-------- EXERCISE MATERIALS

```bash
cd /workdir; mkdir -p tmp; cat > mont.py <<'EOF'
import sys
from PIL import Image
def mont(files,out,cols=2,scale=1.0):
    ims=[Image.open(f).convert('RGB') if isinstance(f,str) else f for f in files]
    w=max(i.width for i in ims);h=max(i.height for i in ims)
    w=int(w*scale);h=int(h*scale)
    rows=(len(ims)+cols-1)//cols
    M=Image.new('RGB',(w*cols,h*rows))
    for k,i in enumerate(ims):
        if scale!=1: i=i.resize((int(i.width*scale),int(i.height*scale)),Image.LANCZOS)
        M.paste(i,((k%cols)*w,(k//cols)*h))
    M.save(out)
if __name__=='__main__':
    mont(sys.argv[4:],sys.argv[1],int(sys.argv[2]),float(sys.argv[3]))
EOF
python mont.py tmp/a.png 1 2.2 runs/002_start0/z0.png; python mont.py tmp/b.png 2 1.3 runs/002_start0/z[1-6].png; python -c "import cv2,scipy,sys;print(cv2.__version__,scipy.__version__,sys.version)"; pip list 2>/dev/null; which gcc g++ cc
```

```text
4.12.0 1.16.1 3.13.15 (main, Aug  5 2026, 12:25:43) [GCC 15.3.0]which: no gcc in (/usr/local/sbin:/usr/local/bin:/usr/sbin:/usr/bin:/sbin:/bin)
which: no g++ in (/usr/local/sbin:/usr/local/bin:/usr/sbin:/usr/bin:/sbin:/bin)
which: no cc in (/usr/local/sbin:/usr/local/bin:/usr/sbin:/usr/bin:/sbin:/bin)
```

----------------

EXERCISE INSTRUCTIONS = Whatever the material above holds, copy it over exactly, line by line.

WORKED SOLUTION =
```bash
cd /workdir; mkdir -p tmp; cat > mont.py <<'EOF'
import sys
from PIL import Image
def mont(files,out,cols=2,scale=1.0):
    ims=[Image.open(f).convert('RGB') if isinstance(f,str) else f for f in files]
    w=max(i.width for i in ims);h=max(i.height for i in ims)
    w=int(w*scale);h=int(h*scale)
    rows=(len(ims)+cols-1)//cols
    M=Image.new('RGB',(w*cols,h*rows))
    for k,i in enumerate(ims):
        if scale!=1: i=i.resize((int(i.width*scale),int(i.height*scale)),Image.LANCZOS)
        M.paste(i,((k%cols)*w,(k//cols)*h))
    M.save(out)
if __name__=='__main__':
    mont(sys.argv[4:],sys.argv[1],int(sys.argv[2]),float(sys.argv[3]))
EOF
python mont.py tmp/a.png 1 2.2 runs/002_start0/z0.png; python mont.py tmp/b.png 2 1.3 runs/002_start0/z[1-6].png; python -c "import cv2,scipy,sys;print(cv2.__version__,scipy.__version__,sys.version)"; pip list 2>/dev/null; which gcc g++ cc
```

```text
4.12.0 1.16.1 3.13.15 (main, Aug  5 2026, 12:25:43) [GCC 15.3.0]which: no gcc in (/usr/local/sbin:/usr/local/bin:/usr/sbin:/usr/bin:/sbin:/bin)
which: no g++ in (/usr/local/sbin:/usr/local/bin:/usr/sbin:/usr/bin:/sbin:/bin)
which: no cc in (/usr/local/sbin:/usr/local/bin:/usr/sbin:/usr/bin:/sbin:/bin)
```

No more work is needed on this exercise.